I burst into the nearest room. The bedroom. I kind of knew the layout, but I’d never really been able to use your eyes. Living inside you—if I start I’ll never stop, so we have to move on—was like living in a well, and every time I bobbed to the surface I kind of got clotheslined back down to the bottom. I’m not complaining, I just want you to know. Even so, I knew enough to bust through your foyer and to the remnants of that ash barricade you were an idiot to make, heading for the thing I knew I would find right where you left it, with its thick white scabbard cracked into pieces all around.
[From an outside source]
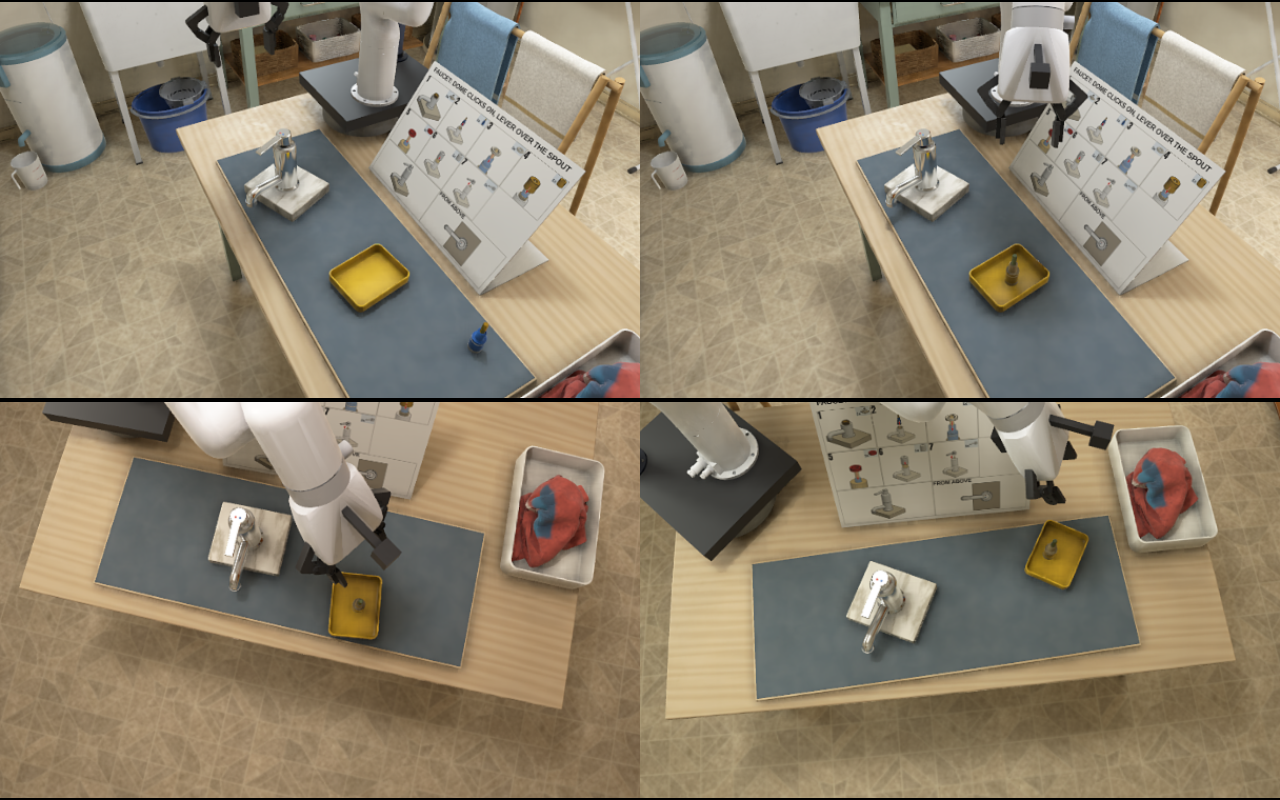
The creature squirmed through after me, made that shitty bleating half-curdled chirrup, and spat another stream of evil saliva at us. I hit the floor, ditched the rapier, and grasped the hilt of my two-handed sword.

Which was, by the way, in fucking abominable condition. There is so much I should have told you. I just didn’t have time. I didn’t know. I didn’t know I’d have to say: A sword doesn’t hold an edge on its own, you sack of Ninth House garbage. I didn’t know I’d have to say, If you dip a sword into melty bone, the metal gets more pitted than an iron mine, you cross-patched necromantic shit.

I think the main thing I should have said was, You sawed open your skull rather than be beholden to someone. You turned your brain into soup to escape anything less than 100 percent freedom. You put me in a box and buried me rather than give up your own goddamned agenda.

Harrowhark, I gave you my whole life and you didn’t even want it.

Actually, scratch that, the main thing I should have said was, SQUATS ARE A START, OR A COUPLE OF STAR JUMPS, THEY’RE NOT DIFFICULT.